Having already been slapped down by South Carolina regulators, Charlotte, North Carolina-based Duke Energy must now face the wrath of customers in the Palmetto State who just got hit with its higher energy bills.
While Duke’s rate increases – which went into effect on Saturday, June 1 – are nowhere near as massive as the utility giant had originallyhoped for, they are still likely to receive a cool reception from cash-strapped customers.
Duke Energy Carolinas – which provides power to 591,000 residential customers in Anderson, Greenwood, Greenville, Lancaster Spartanburg and York counties – will raise monthly costs on residential customers by 3.7 percent. Meanwhile its commercial and industrial customers will see a 1.6 percent hike, on average.
Duke Energy Progress – which serves an estimated 169,000 customers in Darlington, Florence and Sumter counties – will raise monthly costs on its customers by 6.3 percent with commercial and industrial customers seeing a 4.2 percent increase.
“The changes in customer rates come after a lengthy and very public process evaluating a request that is at the heart of the company’s ability to build a smarter energy infrastructure for South Carolina,” Duke said in a statement. “The new rates also reflect the company’s efforts to deliver electricity that is cleaner than ever, and ensure the best customer service possible.”

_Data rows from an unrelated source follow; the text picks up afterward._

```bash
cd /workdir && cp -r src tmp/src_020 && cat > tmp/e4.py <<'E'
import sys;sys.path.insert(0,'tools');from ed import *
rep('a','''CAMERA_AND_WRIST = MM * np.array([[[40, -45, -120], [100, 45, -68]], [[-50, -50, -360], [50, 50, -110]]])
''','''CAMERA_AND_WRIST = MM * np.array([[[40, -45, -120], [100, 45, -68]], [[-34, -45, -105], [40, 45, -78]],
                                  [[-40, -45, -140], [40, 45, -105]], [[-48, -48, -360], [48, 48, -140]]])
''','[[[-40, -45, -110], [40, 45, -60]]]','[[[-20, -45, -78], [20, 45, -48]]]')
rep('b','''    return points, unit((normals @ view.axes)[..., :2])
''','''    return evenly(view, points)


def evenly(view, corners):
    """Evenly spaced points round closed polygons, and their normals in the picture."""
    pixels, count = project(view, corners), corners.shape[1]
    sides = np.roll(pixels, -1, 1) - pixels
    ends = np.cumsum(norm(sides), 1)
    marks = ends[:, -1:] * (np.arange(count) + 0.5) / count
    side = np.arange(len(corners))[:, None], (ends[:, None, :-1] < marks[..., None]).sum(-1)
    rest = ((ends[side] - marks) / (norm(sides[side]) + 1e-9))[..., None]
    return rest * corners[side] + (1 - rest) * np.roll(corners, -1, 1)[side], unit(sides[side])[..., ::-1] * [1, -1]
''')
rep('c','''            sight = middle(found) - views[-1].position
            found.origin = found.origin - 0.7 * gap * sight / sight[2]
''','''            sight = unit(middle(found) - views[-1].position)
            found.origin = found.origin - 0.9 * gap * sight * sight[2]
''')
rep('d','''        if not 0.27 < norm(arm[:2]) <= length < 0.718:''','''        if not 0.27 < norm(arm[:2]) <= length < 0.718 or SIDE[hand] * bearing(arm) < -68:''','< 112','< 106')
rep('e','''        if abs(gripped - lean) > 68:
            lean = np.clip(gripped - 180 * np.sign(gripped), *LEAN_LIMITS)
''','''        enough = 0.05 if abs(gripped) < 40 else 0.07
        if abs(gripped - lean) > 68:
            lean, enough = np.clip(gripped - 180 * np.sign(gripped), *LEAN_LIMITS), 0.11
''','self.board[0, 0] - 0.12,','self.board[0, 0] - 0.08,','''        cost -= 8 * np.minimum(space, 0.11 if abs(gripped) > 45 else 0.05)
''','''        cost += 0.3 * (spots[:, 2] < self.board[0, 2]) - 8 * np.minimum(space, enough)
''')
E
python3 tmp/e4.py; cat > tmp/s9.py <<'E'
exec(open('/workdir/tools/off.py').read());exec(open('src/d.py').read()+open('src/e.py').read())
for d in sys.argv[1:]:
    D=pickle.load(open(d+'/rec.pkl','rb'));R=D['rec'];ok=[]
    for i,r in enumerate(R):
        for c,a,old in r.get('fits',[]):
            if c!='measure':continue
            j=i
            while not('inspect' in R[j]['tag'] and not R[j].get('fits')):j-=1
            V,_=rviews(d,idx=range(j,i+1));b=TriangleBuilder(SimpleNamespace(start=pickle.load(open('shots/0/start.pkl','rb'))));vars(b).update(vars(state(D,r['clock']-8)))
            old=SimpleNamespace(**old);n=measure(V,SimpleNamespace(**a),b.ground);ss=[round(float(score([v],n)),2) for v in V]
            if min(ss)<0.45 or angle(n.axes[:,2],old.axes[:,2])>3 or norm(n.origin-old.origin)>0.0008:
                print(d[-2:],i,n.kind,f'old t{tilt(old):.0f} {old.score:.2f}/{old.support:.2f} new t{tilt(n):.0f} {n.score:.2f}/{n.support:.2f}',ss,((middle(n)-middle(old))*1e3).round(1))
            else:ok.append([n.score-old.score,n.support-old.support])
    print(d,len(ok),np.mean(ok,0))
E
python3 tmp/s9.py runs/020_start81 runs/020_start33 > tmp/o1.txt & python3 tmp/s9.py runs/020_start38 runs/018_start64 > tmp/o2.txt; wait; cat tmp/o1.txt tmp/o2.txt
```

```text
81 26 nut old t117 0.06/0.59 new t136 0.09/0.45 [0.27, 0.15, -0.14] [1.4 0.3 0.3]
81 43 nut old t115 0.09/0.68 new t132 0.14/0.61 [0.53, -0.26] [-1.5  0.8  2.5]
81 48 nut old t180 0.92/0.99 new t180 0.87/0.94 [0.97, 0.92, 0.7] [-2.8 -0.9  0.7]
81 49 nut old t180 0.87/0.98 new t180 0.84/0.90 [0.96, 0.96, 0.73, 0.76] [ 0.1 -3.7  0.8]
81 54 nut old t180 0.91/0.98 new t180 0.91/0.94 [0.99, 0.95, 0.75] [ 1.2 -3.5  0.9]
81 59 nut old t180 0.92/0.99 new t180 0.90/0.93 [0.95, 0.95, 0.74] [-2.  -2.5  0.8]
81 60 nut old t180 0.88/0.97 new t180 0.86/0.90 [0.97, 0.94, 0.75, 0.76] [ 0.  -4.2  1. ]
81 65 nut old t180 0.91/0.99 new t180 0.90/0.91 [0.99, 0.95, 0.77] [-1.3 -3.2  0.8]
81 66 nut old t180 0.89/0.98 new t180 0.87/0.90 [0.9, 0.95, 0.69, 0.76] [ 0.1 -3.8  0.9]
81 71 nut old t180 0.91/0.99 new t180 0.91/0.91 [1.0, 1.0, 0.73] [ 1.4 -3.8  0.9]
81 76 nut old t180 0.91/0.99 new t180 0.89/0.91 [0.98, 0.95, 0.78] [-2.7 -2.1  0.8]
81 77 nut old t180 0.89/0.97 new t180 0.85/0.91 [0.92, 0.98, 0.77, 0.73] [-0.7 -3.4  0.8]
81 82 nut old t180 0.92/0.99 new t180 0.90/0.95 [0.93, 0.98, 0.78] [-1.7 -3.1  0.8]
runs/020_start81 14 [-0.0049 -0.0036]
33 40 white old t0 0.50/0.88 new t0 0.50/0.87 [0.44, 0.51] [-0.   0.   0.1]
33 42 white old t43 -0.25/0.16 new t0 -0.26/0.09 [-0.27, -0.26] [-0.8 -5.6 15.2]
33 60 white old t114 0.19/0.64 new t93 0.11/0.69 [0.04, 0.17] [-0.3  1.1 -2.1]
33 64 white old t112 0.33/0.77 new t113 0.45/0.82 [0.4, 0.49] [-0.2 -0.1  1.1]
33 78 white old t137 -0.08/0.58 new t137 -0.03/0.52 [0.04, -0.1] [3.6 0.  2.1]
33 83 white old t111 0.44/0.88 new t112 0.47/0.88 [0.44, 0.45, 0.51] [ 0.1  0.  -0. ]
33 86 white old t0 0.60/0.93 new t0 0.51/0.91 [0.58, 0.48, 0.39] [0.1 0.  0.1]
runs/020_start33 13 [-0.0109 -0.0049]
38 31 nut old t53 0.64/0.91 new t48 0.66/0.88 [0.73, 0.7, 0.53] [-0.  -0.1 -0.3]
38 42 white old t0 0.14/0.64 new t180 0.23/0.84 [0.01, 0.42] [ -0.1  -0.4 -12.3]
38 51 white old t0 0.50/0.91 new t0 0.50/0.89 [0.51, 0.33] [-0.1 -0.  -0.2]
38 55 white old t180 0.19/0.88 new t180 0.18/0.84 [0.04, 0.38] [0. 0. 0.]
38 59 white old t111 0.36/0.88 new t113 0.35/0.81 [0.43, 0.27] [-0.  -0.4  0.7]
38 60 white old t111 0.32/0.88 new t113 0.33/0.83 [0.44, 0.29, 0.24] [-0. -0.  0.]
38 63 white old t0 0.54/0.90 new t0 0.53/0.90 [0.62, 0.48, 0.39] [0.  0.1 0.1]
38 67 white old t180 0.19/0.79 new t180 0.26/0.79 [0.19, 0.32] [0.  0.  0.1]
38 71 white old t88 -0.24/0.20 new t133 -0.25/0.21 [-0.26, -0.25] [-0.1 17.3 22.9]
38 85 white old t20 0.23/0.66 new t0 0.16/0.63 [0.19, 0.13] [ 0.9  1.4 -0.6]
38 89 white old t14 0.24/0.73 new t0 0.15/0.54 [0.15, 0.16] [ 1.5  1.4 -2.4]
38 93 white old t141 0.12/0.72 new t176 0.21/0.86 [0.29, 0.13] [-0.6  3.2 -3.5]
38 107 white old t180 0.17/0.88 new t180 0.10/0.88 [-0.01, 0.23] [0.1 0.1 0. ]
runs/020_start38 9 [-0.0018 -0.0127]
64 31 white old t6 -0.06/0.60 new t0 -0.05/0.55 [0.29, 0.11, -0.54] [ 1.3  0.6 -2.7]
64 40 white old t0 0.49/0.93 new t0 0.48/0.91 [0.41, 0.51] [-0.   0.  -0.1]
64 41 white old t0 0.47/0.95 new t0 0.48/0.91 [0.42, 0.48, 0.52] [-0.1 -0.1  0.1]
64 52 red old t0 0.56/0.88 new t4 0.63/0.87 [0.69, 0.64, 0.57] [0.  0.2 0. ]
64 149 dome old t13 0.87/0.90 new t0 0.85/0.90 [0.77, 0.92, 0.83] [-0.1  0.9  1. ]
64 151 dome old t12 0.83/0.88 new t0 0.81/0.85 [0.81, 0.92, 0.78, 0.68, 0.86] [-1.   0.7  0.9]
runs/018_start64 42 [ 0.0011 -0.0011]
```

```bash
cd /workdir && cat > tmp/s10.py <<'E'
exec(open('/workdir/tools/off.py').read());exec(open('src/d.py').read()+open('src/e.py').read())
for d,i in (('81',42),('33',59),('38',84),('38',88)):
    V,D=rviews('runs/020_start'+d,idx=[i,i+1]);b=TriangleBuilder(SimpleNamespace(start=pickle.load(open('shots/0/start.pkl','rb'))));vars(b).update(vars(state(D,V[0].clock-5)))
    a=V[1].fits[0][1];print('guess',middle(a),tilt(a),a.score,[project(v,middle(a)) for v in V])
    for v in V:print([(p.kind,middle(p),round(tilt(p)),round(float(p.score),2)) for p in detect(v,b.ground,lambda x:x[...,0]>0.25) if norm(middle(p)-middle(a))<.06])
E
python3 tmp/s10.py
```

Duke’s initial rate hikes – first proposed in January – envisioned much larger increases. Not surprisingly, those plans sparked torrents of criticism from citizens in its South Carolina coverage areas. Regulators with the S.C. Public Service Commission (SCPSC) agreed, calling the company’s proposed increases “excessively high” and “tone deaf.”
Instead of accepting smaller rate increases, though, Duke doubled down – threatening to sue regulators and making thinly veiled threats related to its ongoing $3 billion grid enhancement project in the aftermath of the SCPSC ruling.
Eventually the company backed off of those threats … but the damage was done.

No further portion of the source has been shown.